在大多数情况下, 激光束中的能量会加热物体。 但是如果被用以特定的方式, 激光束的动量可以阻止运动的原子, 从而降低温度。 这就是在一种名叫磁场-光学陷阱的 仪器中发生的事情。 原子被注入真空的盒子中, 然后磁场会将它们向中间吸引。 一束激光束正对盒子的中央, 它的频率被调的正好 可以让向其运动的原子吸收 一个激光束光子,进而减速。 减速效果来自原子和光子之间的 动量转换。 六束激光,以垂直的布局 保证向各个方向运动的原子都会被拦截。 在光束交汇的中央, 原子运动的格外缓慢, 就像陷入了粘稠的液体—— 该效果被发现它的研究人员 称作“光学糖浆”。 像这样的磁场-光学陷阱 可以将原子冷却到零点几开尔文—— 大概-273摄氏度。
This technique was developed in the 1980s, and the scientists who'd contributed to it won the Nobel Prize in Physics in 1997 for the discovery. Since then, laser cooling has been improved to reach even lower temperatures.
这项技术于上世纪八十年代被发展出来, 对此有贡献的科学家们 在1997年因为他们的发现 赢得了诺贝尔物理学奖。 自此,激光冷却进一步完善, 可以达到更低的温度。
But why would you want to cool atoms down that much? First of all, cold atoms can make very good detectors. With so little energy, they’re incredibly sensitive to fluctuations in the environment. So they’re used in devices that find underground oil and mineral deposits, and they also make highly accurate atomic clocks, like the ones used in global positioning satellites.
但是为什么要把原子 冷却到如此之低的温度呢? 首先,极寒原子可以成为很好的检测物质。 拥有很少的能力, 它们对周围的波动异常敏感。 所以它们被用在寻找 地下石油和矿藏的装置之中, 它们也能制造高精度原子钟, 例如全球定位卫星中的原子钟。
Secondly, cold atoms hold enormous potential for probing the frontiers of physics. Their extreme sensitivity makes them candidates to be used to detect gravitational waves in future space-based detectors. They’re also useful for the study of atomic and subatomic phenomena, which requires measuring incredibly tiny fluctuations in the energy of atoms. Those are drowned out at normal temperatures, when atoms speed around at hundreds of meters per second. Laser cooling can slow atoms to just a few centimeters per second— enough for the motion caused by atomic quantum effects to become obvious. Ultracold atoms have already allowed scientists to study phenomena like Bose-Einstein condensation, in which atoms are cooled almost to absolute zero and become a rare new state of matter.

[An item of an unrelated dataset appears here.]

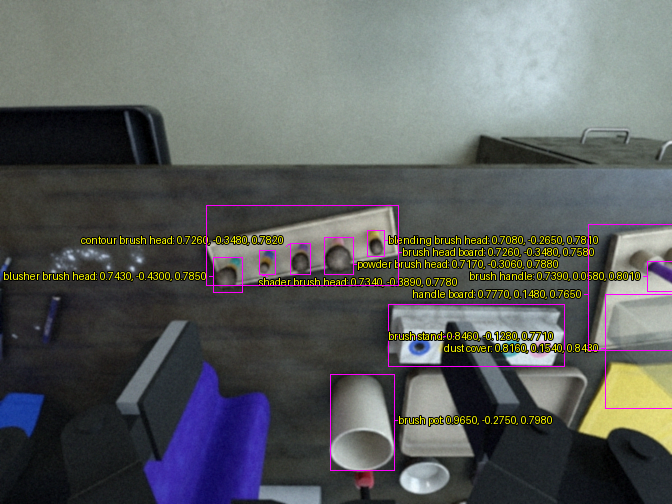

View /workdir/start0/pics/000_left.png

其次,极寒原子蕴藏着 探索物理学前沿的 巨大潜力。 它们极端的敏感性使他们可以 在未来的空间探测仪中 被用来探测引力波。 它们对原子和次原子现象的研究也有帮助, 这种研究需要测度原子能量的 极其微小的波动。 原子在常温中被射出, 此时原子速度大概在每秒几百米。 激光冷却可以使原子降速到每秒几厘米—— 对观测由原子量子效果 造成的运动够用了。 极寒原子已经帮助科学家研究了 诸如玻色–爱因斯坦凝聚等现象, 在该凝聚中原子被降温到接近绝对零度, 然后成为一种少见的物质新状态。
So as researchers continue in their quest to understand the laws of physics and unravel the mysteries of the universe, they’ll do so with the help of the very coldest atoms in it.
所以随着研究人员 继续试图理解物理学定律 并解开宇宙谜题的同时, 他们会需要极寒原子的帮助。